The Futility of Philosophy as a Way of Redemption

'How would Bultmann answer the objection that the Christ event, regarded as an actual intervention on the plane of reality, is just as mythological as the rest of the kerygma? For this reality is, Bultmann maintains, a closed system determined by the laws of cause and effect, and any idea of an intervention ab extra necessarily implies a mythical world view which is no longer tenable.'

'Self-consciousness is the only sphere unaffected by the closed system of cause and effect, and therefore the only sphere which religion can claim as its own, and which is uncontaminated by mythology.'

[If this is what Bultmann is thinking, then this doesn't work. The final sphere is now getting thoroughly contaminated.]

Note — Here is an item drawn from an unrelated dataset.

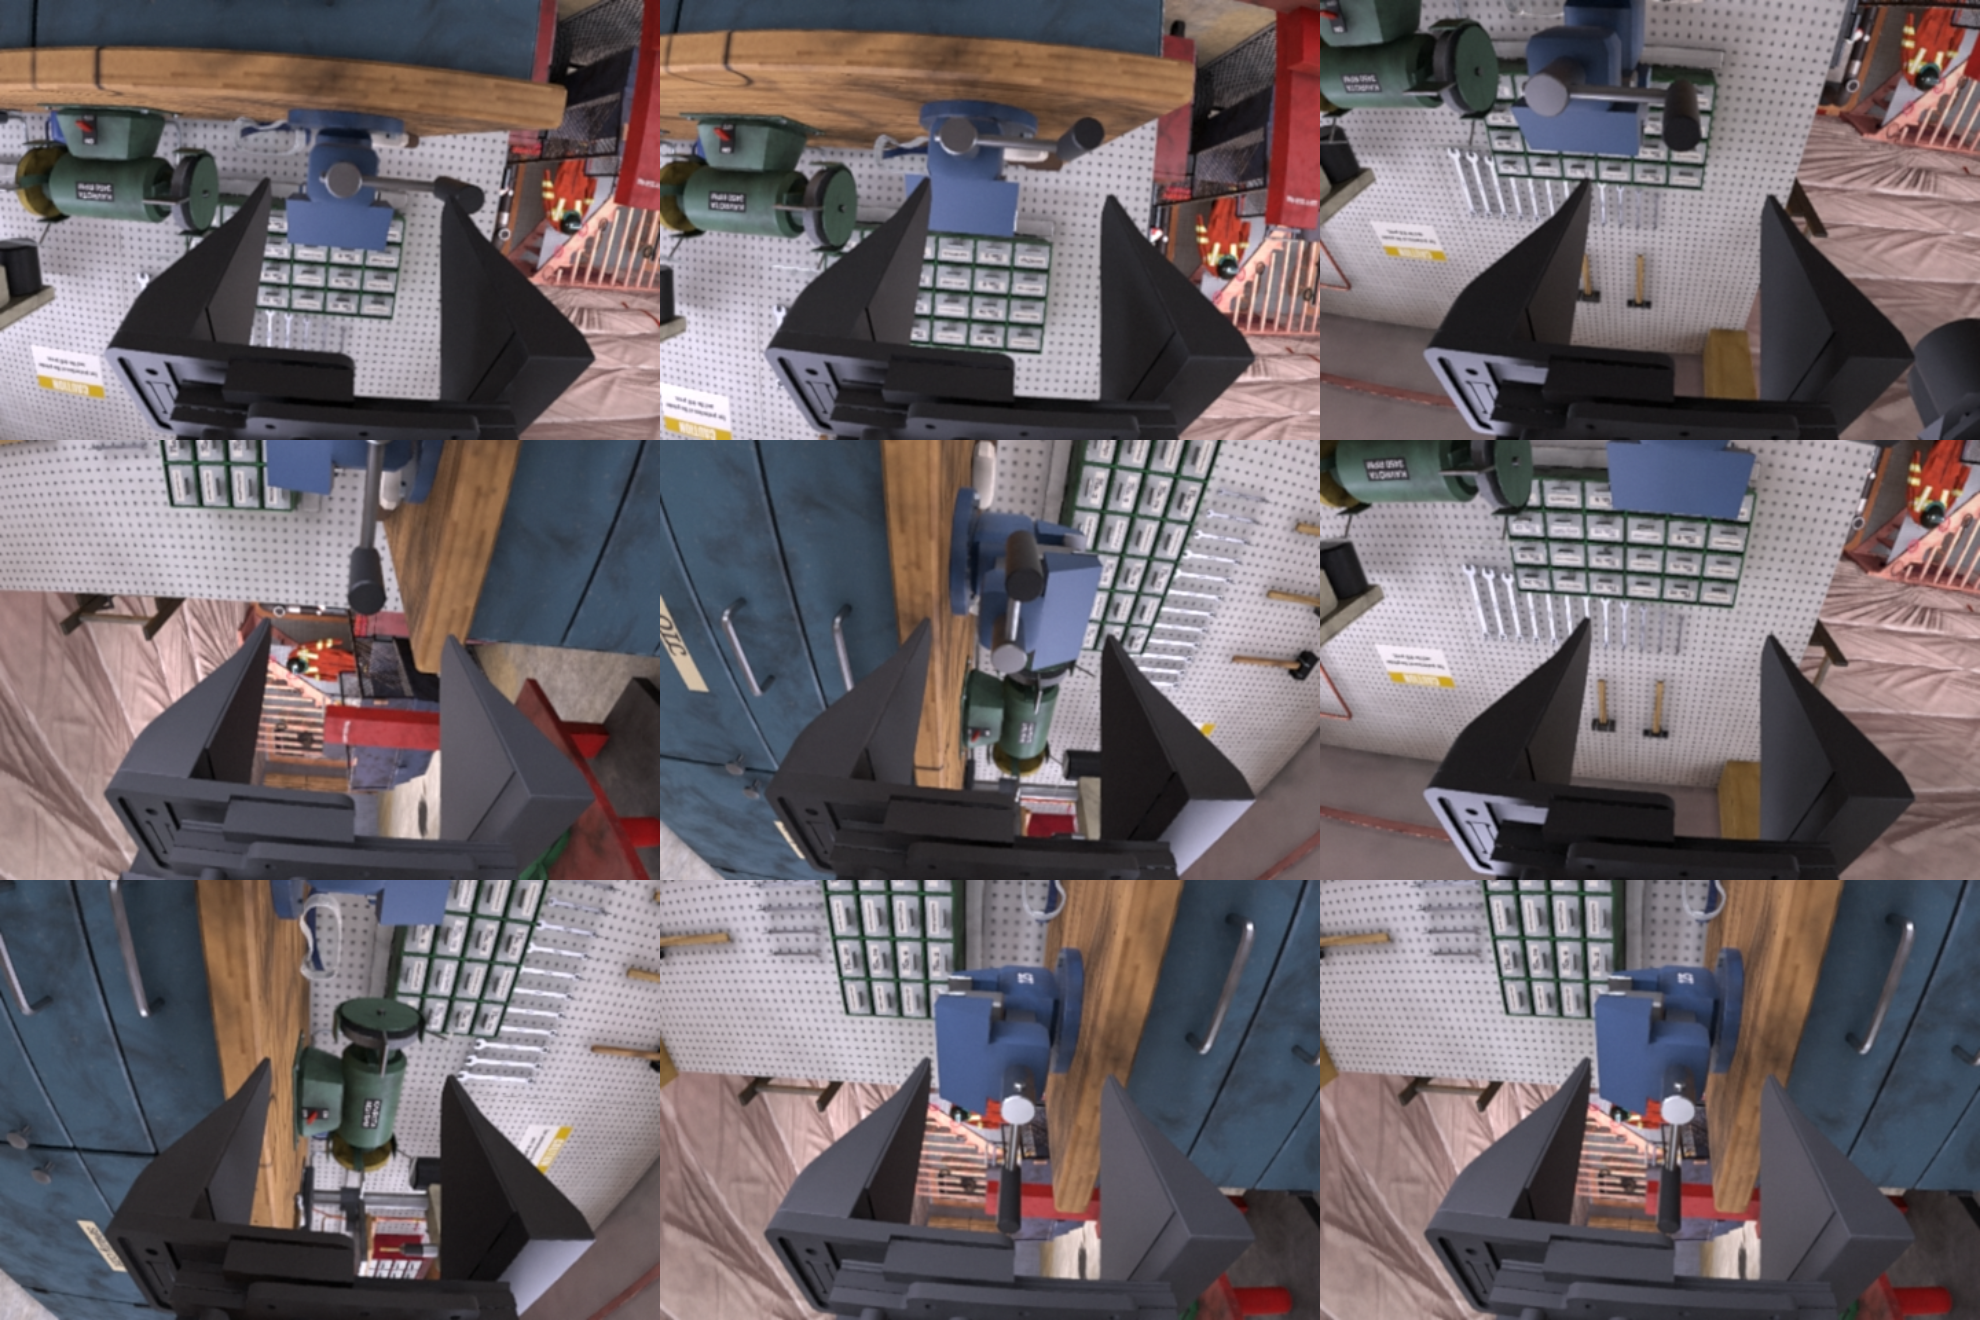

'The resurrection, he says, is not just a subjective experience. "A vision is never purely subjective. It always has an objective basis [ ... ] What the disciples saw was the product of imagination in the sense that they projected what they saw into the world of space and sense. But that does not make what they saw imaginary. The faith evoked by the preaching of the gospel is no more subjective than a man’s love for his friend. It is directed towards an object, though an object which is not purely external to him, but which operates as a reality within him".' (p. 152)

'Faith has ceased to be dependent on the resurrection. Instead, the resurrection has become dependent on faith, the faith which springs from an encounter with Christ, or rather, with Jesus of Nazareth as he walked upon earth. The resurrection is no more than the pictorial symbol of an encounter, not an event in its own right.' (p. 153)

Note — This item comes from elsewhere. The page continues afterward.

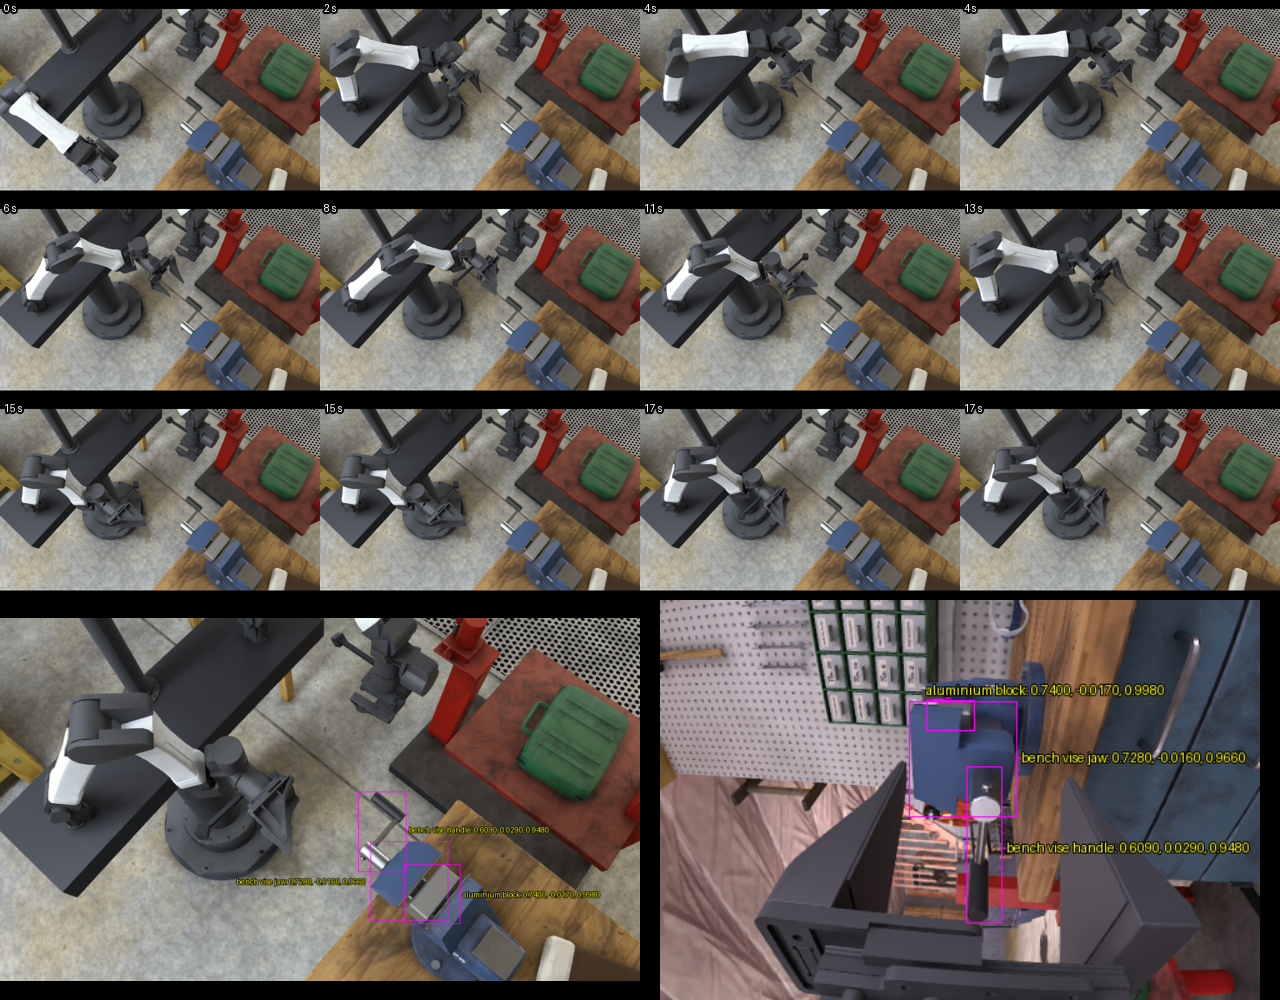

'We must not, however, overlook the element of justice in Bultmann’s case against a certain kind of dogmatic orthodoxy. Lessing had the same degree of justification in his controversy with Goeze, the Chief Pastor of Hamburg. Faith in the resurrection does not spring from the historical narratives of the resurrection, the empty tomb, etc. These narratives are by their very nature open to historical criticism, and even when their reliability has been established beyond all doubt, they can never provide an adequate basis for faith, for they are still relative. The resurrection is not just an event of the past; it must still be authenticated in the encounter with which Bultmann is so much concerned. The resurrection must always be the logical outcome of the earthly life of Jesus, of his power over sin, disease, and death, and of his uniqueness. The resurrection must always appear as a flash of light which illuminates a whole host of traits in the life and teaching of Jesus and gives them new meaning, so that apart from the resurrection they remain an unfathomable mystery and an ultimately meaningless fragment of history.' (p. 153-4)

[Great paragraph, especially the insight into the (non?-)relation of faith to historical criticism.]

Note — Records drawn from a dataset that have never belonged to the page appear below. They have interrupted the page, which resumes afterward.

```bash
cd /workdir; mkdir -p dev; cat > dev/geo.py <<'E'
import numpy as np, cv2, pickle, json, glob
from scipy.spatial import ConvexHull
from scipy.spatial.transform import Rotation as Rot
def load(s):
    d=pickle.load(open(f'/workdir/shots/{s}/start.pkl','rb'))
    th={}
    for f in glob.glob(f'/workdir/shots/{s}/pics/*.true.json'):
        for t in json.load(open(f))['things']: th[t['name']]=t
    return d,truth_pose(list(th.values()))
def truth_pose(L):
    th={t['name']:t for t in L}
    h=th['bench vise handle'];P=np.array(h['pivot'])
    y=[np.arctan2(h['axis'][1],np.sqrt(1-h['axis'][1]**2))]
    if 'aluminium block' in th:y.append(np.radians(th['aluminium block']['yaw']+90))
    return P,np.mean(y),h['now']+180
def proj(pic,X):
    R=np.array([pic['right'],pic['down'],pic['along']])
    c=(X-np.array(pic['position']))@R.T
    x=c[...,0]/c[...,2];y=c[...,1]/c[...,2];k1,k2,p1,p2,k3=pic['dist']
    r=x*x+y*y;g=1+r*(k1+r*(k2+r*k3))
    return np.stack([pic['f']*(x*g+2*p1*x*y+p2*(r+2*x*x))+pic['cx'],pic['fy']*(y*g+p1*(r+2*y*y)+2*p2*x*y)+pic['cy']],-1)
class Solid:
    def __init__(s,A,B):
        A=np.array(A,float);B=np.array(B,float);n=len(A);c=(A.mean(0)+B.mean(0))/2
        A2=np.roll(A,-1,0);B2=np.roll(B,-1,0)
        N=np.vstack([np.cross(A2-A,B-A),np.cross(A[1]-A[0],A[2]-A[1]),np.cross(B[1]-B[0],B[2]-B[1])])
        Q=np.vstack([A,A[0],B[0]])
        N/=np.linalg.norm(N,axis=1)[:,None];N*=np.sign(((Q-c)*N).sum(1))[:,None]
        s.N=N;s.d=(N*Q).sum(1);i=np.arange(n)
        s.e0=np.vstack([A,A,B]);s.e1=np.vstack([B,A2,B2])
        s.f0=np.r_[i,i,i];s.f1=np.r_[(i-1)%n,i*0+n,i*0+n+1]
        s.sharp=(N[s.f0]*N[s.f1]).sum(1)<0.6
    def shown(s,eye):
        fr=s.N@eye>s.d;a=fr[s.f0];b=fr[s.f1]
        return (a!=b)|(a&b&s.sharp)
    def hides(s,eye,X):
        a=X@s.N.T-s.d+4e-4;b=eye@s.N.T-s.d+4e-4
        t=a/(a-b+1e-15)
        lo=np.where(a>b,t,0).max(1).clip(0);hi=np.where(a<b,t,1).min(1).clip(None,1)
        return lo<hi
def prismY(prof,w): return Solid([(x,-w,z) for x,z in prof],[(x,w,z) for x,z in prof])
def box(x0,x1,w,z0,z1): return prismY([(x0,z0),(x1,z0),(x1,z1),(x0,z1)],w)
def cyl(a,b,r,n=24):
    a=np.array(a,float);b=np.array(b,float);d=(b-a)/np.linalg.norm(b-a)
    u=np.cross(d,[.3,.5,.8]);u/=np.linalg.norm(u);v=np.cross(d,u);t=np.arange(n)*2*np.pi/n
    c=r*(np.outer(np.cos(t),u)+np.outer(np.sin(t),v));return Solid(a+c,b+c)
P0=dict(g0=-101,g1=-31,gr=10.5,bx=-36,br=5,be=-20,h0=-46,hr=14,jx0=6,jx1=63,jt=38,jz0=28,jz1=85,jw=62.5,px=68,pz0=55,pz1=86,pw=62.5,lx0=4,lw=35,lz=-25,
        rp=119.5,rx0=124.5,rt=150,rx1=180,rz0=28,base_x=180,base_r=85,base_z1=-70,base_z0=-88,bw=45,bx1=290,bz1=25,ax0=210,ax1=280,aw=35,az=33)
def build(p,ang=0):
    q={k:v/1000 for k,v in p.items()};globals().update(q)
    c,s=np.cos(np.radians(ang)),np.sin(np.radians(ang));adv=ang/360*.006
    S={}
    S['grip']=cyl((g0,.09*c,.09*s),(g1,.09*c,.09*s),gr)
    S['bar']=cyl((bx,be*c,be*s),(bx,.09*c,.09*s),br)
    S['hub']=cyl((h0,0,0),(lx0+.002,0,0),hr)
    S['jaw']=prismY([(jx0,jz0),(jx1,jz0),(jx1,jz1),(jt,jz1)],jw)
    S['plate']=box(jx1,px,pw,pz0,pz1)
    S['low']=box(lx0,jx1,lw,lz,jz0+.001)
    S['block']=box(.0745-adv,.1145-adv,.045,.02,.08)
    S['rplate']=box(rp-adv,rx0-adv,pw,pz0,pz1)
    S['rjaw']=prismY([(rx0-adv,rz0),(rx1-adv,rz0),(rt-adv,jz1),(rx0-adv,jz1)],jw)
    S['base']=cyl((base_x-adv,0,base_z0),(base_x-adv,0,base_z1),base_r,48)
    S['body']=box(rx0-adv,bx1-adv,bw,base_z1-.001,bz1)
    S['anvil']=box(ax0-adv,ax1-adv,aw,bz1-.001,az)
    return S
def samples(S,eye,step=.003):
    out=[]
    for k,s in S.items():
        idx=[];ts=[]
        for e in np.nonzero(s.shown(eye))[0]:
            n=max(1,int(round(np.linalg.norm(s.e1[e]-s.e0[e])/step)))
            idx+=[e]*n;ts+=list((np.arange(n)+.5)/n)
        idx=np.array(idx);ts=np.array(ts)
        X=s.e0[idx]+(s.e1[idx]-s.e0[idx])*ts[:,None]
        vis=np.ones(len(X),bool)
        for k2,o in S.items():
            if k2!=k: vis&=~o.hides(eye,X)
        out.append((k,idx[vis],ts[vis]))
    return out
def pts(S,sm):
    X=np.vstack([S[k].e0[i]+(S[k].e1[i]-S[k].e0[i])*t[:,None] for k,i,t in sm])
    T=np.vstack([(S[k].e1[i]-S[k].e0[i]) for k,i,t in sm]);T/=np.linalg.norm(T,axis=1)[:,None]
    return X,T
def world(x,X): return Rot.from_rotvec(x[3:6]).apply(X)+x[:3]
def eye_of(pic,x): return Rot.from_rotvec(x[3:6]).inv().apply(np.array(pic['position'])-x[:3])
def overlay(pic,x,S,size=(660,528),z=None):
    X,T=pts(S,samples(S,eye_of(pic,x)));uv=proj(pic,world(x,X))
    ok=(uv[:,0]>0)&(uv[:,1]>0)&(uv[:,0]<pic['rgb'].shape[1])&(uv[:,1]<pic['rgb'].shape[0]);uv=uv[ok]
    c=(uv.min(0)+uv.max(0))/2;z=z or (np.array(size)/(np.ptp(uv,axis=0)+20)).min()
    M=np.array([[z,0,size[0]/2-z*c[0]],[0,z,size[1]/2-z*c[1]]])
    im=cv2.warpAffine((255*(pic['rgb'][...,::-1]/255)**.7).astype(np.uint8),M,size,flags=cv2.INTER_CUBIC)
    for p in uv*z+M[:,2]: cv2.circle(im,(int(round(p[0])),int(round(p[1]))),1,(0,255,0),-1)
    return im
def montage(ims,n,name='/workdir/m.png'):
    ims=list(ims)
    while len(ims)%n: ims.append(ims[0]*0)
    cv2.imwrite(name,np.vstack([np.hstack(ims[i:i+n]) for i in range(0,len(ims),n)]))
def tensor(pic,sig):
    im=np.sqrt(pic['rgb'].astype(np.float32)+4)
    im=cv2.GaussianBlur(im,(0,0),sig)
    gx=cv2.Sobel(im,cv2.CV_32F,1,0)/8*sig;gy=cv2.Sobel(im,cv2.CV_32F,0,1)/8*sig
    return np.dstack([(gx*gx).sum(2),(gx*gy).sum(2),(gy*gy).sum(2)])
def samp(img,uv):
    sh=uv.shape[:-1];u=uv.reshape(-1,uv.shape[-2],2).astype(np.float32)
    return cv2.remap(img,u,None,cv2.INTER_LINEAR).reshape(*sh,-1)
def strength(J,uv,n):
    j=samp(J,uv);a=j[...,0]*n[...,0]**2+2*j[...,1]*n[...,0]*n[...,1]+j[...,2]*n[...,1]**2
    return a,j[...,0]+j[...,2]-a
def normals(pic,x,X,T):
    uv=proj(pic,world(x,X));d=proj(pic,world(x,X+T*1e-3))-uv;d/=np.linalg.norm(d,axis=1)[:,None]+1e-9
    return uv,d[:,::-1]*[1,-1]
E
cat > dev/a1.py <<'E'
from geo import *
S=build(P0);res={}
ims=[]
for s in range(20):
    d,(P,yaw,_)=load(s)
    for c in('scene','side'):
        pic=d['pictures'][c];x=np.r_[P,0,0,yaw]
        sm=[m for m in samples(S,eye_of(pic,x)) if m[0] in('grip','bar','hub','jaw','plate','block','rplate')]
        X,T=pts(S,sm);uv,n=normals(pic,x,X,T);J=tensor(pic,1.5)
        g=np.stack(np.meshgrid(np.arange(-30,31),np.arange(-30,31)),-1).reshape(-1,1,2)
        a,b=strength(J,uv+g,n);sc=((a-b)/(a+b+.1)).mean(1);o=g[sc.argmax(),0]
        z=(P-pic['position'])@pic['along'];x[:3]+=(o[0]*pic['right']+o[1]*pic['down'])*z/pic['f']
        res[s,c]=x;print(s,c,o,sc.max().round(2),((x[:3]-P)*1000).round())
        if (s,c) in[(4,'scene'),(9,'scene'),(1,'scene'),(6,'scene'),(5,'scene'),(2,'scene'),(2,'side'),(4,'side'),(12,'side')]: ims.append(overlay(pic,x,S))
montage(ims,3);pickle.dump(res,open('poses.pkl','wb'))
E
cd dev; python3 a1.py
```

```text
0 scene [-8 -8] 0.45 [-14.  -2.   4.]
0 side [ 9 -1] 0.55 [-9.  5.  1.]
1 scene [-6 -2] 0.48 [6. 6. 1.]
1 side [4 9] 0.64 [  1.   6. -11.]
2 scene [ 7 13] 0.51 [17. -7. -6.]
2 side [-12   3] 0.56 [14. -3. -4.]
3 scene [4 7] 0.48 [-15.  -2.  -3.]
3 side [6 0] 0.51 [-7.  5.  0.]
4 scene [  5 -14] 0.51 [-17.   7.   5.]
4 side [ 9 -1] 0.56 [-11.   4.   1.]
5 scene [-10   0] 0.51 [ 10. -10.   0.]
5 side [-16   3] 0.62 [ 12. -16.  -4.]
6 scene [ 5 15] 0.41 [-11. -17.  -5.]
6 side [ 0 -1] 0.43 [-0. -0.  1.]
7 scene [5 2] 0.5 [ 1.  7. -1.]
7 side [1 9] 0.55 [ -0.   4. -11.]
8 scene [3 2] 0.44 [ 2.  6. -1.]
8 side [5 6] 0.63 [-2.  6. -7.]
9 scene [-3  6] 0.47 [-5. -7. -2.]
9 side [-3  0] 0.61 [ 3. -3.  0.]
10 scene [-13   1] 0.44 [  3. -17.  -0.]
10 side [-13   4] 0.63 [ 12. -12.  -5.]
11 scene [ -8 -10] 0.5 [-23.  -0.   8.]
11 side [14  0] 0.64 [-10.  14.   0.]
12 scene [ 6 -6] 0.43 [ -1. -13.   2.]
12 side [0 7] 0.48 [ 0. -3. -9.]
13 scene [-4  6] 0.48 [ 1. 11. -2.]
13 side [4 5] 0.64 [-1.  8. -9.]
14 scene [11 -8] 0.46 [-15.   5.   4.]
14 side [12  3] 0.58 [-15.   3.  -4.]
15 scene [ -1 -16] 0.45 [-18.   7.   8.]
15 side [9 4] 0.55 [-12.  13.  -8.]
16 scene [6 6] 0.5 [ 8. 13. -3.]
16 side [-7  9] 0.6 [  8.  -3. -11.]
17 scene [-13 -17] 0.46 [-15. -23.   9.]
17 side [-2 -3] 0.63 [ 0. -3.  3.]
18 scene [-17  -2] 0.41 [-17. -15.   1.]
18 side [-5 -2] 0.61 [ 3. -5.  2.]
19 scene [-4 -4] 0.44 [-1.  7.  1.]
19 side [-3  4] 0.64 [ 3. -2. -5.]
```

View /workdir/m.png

'the encounter with which Bultmann is concerned does not cause faith in the resurrection: the resurrection is the cause of an encounter with Christ. It is only through the resurrection that we can say to him: "My Lord and my God." Just as the Old Testament can only be understood and can only become an encounter in the light of the fact of Christ, so too the life of Jesus makes sense only in the light of the resurrection, and only so can it become an encounter.' (p. 154)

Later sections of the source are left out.